Although the Valdai Club’s Bordachev and the CFR’s three cited experts support Russian and US interests respectively, they share a similarly pragmatic view towards International Relations and the associated advice that they share with their country’s policymakers. Each espouses a Neo-Realist approach that candidly takes into account deniable realities and the limits that these place on policy, which is why the two national variants of this school oppose Ukraine’s membership in NATO.
They correctly predict that it would recklessly risk World War III due to the way in which this scenario spikes the chance of a direct clash between Russia and the US. Although Article 5 doesn’t mandate the use of armed force but only “such action as [a member state] deems necessary” to assist those under attack, Russia would have to assume that preemptively thwarting imminent threats emanating from Ukraine or responding to an attack from there would lead to war with the US.
Accordingly, policymakers might decide to strike that country and its European assets first in order to comparatively mitigate the damage that they’d be expected to inflict against Russia per Moscow’s interpretation of Article 5 in that scenario, thus making World War III inevitable. This sequence of events could be averted by keeping Ukraine out of NATO and thus decreasing the chances of a direct clash between these nuclear superpowers no matter how intense their proxy war in that country becomes.

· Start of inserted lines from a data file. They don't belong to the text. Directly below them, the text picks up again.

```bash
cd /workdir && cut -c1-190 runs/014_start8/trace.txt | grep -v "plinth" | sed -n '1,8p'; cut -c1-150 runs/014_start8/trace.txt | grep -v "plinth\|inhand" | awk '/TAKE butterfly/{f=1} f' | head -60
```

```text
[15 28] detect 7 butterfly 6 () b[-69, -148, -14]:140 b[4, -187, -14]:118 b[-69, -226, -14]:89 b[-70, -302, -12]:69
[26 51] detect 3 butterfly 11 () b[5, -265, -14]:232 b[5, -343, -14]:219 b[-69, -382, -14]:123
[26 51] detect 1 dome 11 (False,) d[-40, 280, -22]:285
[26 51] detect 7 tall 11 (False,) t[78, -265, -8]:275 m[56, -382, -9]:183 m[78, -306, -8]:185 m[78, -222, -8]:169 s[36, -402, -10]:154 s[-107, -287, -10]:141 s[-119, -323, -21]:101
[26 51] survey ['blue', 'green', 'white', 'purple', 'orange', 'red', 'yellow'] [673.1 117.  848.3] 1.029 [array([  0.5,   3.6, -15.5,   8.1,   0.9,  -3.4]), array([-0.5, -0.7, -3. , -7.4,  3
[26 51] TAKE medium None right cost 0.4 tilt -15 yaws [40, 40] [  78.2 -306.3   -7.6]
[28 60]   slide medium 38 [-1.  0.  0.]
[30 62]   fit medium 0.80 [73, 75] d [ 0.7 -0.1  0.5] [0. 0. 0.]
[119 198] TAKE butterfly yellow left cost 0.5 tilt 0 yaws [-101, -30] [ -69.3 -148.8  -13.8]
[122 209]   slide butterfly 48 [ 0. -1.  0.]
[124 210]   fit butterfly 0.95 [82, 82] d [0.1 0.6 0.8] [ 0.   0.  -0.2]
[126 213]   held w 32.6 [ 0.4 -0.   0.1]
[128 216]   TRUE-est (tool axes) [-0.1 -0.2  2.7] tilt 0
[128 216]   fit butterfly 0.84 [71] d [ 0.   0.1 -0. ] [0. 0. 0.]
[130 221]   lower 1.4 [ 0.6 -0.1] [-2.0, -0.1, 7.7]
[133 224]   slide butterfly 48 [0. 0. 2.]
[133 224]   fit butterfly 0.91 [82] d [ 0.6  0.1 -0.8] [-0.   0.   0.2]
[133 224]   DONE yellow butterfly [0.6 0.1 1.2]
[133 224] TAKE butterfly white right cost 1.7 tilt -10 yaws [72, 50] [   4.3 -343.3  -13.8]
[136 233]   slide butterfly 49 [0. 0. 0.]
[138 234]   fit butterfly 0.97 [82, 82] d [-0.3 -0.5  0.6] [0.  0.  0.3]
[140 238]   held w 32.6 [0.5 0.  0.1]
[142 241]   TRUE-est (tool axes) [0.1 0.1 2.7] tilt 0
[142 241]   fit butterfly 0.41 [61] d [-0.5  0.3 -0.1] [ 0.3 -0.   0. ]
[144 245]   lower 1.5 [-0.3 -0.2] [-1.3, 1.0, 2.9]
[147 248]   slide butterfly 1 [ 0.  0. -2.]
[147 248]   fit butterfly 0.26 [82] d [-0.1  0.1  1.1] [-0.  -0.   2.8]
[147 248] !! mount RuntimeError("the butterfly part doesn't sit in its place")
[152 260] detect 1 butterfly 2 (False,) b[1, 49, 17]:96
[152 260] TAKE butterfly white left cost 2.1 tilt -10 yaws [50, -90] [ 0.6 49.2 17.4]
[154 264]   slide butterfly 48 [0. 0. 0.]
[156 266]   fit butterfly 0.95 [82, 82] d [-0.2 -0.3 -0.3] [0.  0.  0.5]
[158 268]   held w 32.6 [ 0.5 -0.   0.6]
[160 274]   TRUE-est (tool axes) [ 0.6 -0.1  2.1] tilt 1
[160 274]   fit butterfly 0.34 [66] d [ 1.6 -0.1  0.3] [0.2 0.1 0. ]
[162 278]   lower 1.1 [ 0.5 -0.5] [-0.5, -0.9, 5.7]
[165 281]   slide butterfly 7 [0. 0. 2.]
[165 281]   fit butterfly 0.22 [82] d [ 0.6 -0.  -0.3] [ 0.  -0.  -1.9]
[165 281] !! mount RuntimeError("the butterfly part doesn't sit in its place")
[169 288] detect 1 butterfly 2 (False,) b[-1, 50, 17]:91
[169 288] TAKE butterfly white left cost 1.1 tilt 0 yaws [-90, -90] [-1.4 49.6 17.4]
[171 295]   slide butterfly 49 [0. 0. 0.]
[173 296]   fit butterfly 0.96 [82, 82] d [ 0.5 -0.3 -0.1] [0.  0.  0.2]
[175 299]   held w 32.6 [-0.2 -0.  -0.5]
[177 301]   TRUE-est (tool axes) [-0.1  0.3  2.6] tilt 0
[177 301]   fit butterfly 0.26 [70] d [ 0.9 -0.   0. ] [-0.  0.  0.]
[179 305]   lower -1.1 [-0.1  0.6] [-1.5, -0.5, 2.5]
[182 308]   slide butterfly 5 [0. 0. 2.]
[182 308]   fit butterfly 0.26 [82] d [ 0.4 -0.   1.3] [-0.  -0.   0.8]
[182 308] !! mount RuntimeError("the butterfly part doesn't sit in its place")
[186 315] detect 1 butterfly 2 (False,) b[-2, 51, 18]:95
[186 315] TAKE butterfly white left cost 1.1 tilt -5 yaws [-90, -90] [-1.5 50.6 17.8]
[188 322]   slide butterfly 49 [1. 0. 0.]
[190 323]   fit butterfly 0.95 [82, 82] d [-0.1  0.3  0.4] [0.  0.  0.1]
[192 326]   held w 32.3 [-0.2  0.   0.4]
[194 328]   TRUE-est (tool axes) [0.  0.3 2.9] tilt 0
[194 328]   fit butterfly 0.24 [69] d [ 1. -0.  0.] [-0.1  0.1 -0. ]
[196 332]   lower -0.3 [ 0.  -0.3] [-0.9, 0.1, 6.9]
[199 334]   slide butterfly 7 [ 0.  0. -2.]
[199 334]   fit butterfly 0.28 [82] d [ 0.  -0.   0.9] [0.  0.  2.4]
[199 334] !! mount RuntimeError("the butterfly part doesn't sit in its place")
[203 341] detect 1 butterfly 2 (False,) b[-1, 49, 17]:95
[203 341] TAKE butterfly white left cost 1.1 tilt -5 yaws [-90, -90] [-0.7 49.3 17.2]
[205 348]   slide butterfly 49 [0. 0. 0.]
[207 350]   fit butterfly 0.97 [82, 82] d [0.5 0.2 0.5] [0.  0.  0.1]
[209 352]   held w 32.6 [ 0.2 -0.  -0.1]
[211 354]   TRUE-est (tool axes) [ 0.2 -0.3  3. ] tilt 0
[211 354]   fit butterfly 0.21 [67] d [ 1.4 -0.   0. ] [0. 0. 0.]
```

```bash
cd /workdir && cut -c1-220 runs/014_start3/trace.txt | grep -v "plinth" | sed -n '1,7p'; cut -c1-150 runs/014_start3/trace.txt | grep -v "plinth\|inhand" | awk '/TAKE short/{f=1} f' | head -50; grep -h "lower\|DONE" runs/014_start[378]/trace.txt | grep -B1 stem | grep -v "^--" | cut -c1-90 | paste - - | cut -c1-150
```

It was wise for that bloc to make no tangible progress on Ukraine’s membership during this week’s summit in light of how Russia officially assesses the US’ dispatch of cluster munitions to Kiev and its planned acquisition of F-16s. Kremlin spokesman Dmitry Peskov described the former as “a game-changer [that] will certainly force Russia to take specific steps in response” while Foreign Minister Sergey Lavrov warned that “Russia can’t ignore the ability of these aircraft to carry nuclear weapons.”
These escalations are driven by the West’s desperation to keep Kiev’s failed counteroffensive alive until winter in a last-ditch attempt for their proxy to gain some ground ahead of the seemingly inevitable resumption of Russian-Ukrainian talks that’s expected to occur around that time as explained here. They’ve already depleted their stockpiles so they’re now relying on increasingly more provocative exports such as the abovementioned ones and supplies from partners like Pakistan to this end.
Even so, the NATO-Russian proxy war in Ukraine remains much more manageable than if that country was a NATO member with Article 5’s security guarantees, which is why it’s in the US’ interests for it not to join exactly as Bordachev and the CFR’s experts from the Cato Institute argued. As long as there’s no credible chance that the US might support Kiev with armed force, then World War III isn’t all that likely, though everything could suddenly change if the ideologues regain policymaking influence on this issue.